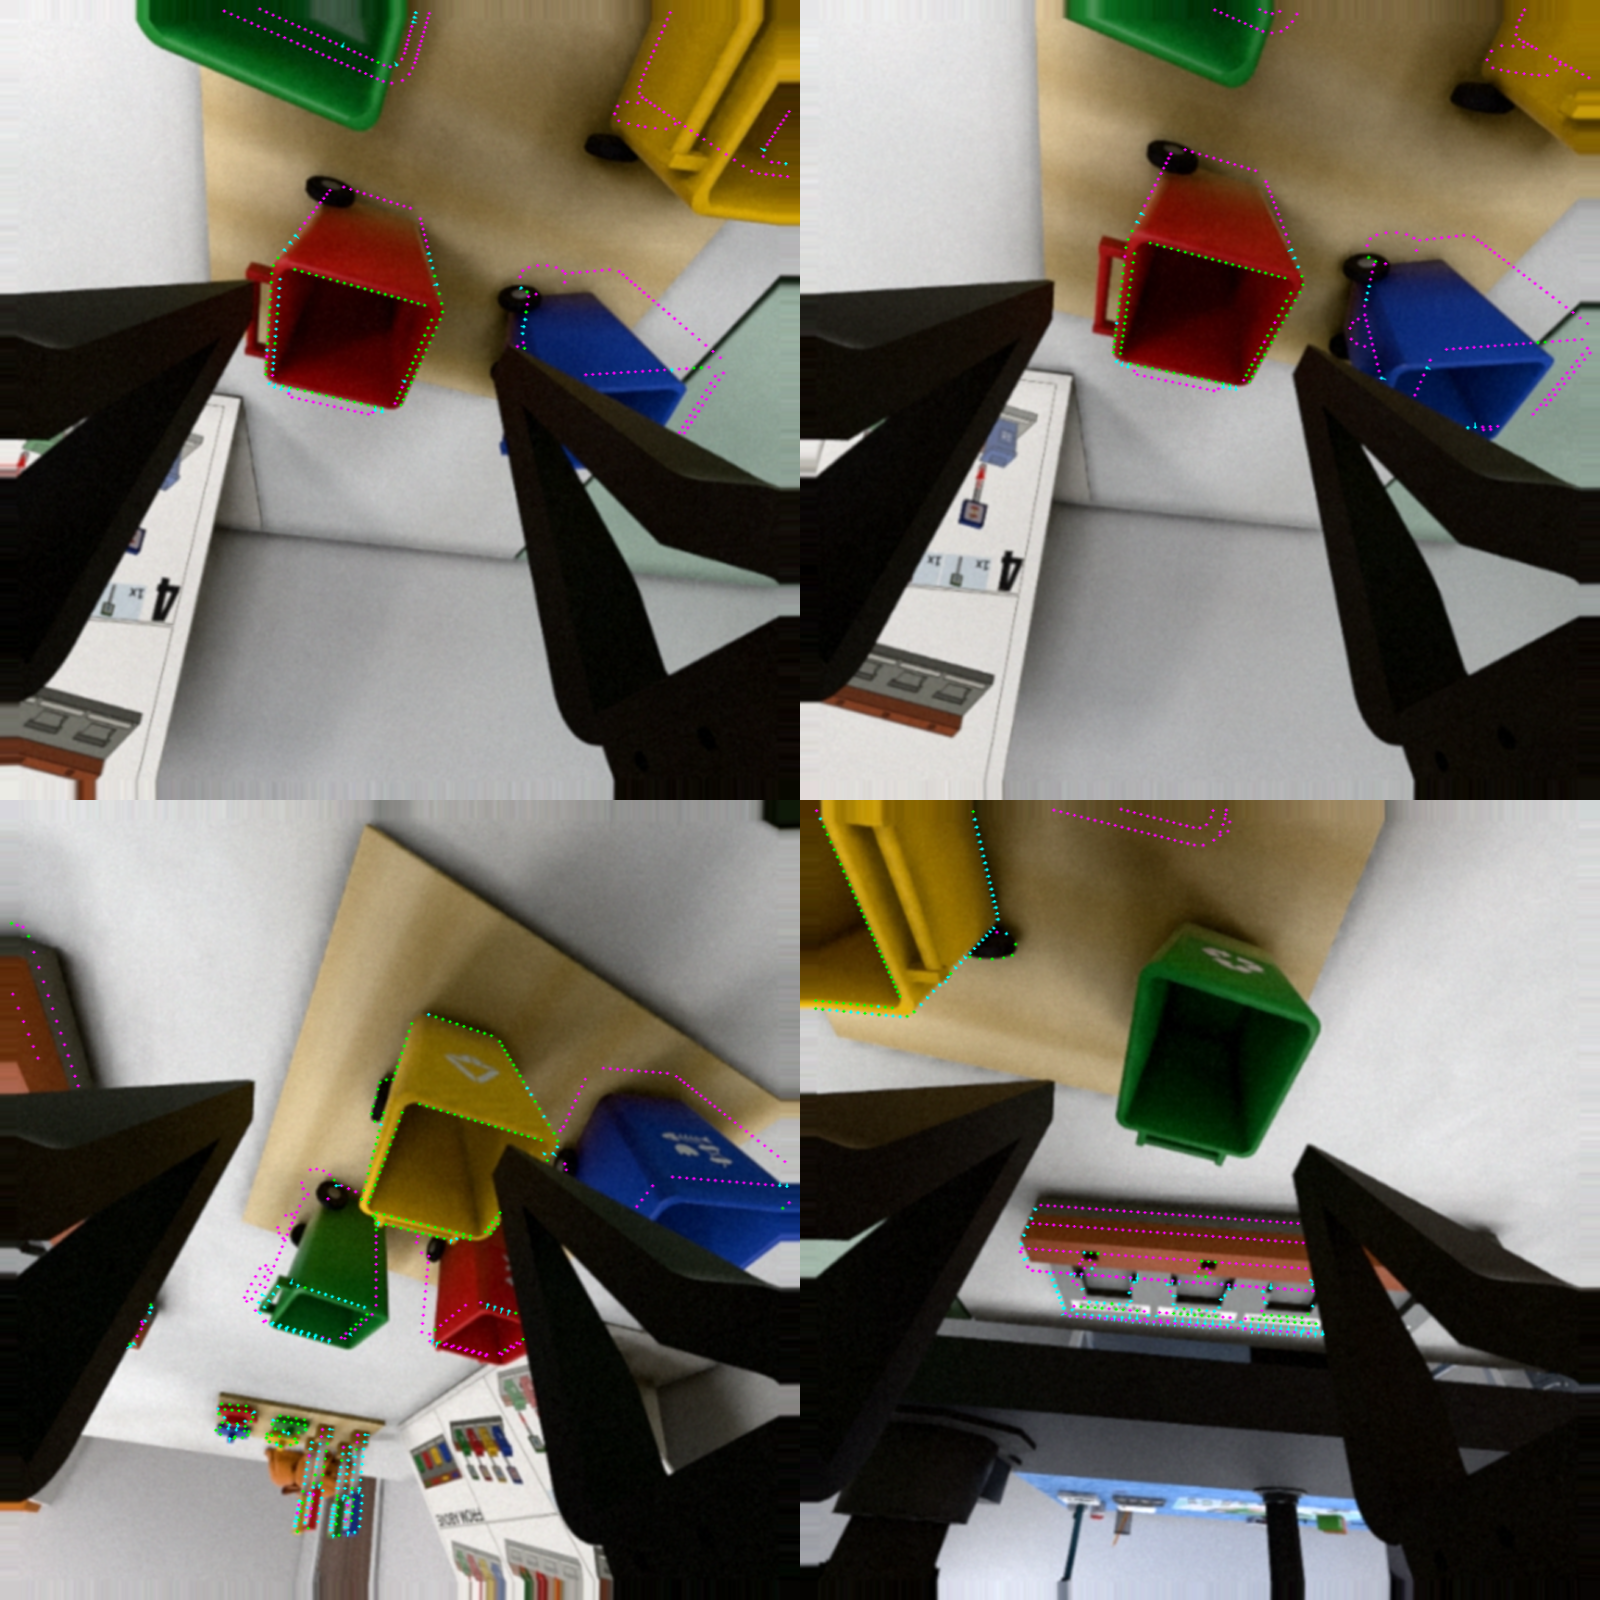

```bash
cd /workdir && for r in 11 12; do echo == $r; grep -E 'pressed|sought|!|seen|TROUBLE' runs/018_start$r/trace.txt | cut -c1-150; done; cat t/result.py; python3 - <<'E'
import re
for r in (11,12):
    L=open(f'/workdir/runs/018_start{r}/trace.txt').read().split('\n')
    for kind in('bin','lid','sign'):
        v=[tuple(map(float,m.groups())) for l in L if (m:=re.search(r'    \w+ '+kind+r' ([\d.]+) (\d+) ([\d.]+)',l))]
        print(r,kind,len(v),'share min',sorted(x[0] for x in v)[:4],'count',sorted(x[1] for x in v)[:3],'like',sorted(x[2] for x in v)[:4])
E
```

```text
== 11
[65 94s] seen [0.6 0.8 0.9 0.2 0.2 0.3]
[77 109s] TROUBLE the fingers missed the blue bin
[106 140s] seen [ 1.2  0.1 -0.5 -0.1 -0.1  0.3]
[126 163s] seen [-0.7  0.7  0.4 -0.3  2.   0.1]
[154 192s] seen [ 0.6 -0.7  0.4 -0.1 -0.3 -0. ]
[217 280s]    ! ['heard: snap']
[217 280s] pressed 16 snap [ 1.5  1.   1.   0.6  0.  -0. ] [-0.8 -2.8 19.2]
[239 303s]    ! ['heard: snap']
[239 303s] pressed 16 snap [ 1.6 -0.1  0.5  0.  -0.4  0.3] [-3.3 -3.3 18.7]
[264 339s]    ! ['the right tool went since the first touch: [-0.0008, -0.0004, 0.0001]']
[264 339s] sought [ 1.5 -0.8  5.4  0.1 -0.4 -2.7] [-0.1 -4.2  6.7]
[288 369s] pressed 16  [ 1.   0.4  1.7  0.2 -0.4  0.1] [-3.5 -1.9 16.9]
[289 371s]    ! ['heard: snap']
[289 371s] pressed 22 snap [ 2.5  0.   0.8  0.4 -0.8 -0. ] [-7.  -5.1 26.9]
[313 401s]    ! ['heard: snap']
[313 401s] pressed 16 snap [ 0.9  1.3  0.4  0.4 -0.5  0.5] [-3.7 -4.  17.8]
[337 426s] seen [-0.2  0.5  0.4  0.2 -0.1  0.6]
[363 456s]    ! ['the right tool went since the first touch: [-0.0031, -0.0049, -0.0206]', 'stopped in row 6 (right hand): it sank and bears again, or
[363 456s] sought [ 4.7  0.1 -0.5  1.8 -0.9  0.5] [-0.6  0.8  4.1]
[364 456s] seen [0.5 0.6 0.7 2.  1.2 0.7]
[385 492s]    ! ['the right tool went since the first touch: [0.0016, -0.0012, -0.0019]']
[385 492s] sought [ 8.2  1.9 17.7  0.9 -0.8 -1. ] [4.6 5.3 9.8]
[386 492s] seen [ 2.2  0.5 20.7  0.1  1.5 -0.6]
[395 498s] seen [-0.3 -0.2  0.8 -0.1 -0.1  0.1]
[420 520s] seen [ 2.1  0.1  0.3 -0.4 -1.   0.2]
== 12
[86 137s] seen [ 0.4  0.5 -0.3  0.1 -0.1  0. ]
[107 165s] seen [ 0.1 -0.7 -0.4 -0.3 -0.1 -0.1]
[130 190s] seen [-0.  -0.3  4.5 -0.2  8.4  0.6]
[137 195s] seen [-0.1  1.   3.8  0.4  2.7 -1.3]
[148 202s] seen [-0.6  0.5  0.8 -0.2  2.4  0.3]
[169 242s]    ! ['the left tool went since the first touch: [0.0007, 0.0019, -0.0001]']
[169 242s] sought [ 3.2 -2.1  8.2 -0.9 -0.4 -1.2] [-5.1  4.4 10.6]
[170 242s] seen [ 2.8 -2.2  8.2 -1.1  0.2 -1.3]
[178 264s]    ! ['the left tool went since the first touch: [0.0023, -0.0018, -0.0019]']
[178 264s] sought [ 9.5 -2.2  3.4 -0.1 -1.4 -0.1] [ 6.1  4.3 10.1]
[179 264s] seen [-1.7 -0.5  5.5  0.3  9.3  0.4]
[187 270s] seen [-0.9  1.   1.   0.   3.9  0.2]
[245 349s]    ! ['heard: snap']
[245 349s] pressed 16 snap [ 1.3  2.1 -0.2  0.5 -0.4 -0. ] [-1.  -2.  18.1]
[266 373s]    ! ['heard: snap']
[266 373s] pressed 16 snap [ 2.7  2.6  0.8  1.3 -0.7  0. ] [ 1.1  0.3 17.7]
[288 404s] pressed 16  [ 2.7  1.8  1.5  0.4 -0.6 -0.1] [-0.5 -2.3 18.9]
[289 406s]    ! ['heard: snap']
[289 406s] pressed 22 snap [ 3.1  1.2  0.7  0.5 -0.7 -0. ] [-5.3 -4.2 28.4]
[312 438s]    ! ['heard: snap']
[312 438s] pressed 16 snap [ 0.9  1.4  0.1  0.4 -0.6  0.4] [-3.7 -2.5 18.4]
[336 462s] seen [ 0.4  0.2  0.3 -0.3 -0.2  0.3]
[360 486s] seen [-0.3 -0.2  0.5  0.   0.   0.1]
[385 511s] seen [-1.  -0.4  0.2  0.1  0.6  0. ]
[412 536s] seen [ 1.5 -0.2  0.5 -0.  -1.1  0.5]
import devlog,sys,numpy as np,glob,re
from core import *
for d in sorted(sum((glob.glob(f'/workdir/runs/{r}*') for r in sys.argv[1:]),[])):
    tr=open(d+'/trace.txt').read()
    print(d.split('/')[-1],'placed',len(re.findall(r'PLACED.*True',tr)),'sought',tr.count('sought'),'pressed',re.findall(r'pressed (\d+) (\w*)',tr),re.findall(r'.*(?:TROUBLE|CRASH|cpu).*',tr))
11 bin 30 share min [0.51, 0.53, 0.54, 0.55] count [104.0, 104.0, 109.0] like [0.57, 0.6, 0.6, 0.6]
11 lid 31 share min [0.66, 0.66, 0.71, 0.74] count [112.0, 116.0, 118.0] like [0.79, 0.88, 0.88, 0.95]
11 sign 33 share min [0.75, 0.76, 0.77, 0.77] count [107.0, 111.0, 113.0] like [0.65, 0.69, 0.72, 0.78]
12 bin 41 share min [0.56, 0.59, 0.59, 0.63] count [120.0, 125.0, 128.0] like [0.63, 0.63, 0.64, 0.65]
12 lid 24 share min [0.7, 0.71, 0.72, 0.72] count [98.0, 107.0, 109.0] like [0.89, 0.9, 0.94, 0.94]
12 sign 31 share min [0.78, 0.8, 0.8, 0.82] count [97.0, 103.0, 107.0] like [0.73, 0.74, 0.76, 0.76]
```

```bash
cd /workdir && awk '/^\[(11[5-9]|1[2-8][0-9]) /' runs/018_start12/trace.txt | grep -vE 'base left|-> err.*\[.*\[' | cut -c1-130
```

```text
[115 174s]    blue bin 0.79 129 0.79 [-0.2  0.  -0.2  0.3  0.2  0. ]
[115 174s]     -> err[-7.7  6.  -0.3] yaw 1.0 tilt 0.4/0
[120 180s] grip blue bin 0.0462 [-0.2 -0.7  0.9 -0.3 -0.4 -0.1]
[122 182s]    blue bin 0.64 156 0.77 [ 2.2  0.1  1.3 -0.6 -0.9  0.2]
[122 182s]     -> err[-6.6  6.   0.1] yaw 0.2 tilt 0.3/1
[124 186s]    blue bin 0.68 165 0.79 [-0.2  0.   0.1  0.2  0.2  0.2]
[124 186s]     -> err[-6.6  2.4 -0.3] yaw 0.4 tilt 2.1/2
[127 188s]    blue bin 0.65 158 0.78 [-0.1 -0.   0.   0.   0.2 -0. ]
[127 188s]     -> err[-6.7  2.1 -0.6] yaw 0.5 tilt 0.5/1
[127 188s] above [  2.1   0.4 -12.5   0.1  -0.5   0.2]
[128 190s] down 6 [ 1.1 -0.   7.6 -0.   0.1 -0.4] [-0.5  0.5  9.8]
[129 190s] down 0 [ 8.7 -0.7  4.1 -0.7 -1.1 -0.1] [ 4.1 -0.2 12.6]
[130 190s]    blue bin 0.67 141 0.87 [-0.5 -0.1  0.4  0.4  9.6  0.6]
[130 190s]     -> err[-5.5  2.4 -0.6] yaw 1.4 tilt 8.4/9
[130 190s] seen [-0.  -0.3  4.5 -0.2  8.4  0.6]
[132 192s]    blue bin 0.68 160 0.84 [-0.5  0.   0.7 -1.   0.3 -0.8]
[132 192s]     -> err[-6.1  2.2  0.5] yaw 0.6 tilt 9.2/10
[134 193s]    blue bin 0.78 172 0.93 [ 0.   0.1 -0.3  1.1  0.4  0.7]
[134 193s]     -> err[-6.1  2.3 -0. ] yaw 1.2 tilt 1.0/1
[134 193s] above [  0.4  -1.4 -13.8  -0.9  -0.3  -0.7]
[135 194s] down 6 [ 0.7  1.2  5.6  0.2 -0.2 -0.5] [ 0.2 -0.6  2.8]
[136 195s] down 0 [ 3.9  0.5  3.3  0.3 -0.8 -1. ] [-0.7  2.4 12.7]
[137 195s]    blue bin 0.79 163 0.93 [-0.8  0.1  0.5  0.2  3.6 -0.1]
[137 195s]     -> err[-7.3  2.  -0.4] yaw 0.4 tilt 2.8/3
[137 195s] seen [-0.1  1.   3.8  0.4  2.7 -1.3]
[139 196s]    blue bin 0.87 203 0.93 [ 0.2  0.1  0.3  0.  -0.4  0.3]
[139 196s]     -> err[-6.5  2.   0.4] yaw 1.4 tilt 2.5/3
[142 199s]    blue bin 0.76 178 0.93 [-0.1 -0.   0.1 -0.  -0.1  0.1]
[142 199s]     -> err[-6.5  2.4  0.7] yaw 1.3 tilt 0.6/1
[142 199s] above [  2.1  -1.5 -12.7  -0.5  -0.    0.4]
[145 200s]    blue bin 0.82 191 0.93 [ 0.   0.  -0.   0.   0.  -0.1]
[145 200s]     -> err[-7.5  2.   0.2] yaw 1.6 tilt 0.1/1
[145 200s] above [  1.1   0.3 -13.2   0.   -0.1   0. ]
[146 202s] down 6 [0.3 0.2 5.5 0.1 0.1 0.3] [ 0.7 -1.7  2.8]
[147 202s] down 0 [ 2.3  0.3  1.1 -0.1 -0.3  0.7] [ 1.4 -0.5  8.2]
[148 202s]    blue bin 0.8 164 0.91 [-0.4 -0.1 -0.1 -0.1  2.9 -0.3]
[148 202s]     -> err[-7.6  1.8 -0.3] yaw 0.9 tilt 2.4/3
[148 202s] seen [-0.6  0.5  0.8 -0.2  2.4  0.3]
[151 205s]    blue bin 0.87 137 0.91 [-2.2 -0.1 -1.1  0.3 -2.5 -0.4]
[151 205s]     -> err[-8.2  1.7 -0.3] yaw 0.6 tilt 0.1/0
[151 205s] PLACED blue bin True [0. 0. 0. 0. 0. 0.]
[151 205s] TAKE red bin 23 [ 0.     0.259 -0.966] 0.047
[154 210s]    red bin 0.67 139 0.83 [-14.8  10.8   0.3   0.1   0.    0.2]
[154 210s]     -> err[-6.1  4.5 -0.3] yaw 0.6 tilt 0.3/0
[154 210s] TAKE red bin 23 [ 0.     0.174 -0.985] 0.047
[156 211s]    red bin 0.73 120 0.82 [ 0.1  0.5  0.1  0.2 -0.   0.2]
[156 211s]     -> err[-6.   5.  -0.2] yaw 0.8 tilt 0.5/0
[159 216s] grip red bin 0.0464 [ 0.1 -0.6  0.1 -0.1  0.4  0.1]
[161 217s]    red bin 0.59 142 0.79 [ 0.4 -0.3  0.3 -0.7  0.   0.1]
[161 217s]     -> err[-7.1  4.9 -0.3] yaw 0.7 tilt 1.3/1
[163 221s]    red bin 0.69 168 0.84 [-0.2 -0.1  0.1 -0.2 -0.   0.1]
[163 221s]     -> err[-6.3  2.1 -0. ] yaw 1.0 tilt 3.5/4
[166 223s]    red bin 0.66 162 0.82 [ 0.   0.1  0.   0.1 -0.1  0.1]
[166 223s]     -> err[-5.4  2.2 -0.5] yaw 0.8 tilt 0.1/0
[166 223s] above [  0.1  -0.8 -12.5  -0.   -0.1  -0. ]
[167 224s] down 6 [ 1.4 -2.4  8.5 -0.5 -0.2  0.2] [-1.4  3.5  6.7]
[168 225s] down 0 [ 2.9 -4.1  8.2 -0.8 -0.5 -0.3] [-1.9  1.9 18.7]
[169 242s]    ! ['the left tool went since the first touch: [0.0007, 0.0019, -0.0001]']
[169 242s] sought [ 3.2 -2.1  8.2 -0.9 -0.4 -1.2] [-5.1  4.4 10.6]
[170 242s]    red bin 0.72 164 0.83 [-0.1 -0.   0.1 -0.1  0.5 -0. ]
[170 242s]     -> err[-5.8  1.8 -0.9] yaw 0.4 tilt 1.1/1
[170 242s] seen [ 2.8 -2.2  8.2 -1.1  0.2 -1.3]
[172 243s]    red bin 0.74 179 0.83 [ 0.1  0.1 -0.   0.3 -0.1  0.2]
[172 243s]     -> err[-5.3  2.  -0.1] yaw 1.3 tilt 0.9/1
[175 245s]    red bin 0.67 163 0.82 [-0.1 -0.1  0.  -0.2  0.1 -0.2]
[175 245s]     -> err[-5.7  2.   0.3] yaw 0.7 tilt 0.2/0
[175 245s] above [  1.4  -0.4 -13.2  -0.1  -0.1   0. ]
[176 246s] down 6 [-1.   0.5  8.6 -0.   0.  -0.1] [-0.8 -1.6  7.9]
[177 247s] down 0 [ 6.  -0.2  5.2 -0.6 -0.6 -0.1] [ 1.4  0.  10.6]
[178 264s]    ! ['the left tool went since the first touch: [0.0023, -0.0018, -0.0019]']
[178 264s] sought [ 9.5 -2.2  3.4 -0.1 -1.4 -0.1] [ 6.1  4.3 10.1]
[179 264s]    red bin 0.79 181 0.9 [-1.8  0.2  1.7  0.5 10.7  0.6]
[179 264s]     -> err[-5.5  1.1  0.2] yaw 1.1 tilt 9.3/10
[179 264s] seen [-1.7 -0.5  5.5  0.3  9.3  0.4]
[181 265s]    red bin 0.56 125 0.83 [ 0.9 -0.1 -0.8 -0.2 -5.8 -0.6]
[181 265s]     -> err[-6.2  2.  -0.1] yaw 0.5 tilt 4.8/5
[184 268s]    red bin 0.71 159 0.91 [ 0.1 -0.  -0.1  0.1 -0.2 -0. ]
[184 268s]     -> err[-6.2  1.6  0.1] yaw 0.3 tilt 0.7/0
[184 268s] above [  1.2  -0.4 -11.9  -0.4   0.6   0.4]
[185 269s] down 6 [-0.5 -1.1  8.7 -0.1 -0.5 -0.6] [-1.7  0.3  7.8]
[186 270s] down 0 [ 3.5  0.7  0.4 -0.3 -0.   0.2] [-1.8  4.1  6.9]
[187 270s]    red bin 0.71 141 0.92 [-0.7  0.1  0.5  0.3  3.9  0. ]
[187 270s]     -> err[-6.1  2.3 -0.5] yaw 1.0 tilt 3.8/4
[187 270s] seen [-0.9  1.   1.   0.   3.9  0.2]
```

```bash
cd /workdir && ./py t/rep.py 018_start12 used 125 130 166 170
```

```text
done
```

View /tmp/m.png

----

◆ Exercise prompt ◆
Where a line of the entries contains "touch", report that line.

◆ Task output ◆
[264 339s]    ! ['the right tool went since the first touch: [-0.0008, -0.0004, 0.0001]']
[363 456s]    ! ['the right tool went since the first touch: [-0.0031, -0.0049, -0.0206]', 'stopped in row 6 (right hand): it sank and bears again, or
[385 492s]    ! ['the right tool went since the first touch: [0.0016, -0.0012, -0.0019]']
[169 242s]    ! ['the left tool went since the first touch: [0.0007, 0.0019, -0.0001]']
[178 264s]    ! ['the left tool went since the first touch: [0.0023, -0.0018, -0.0019]']
[169 242s]    ! ['the left tool went since the first touch: [0.0007, 0.0019, -0.0001]']
[178 264s]    ! ['the left tool went since the first touch: [0.0023, -0.0018, -0.0019]']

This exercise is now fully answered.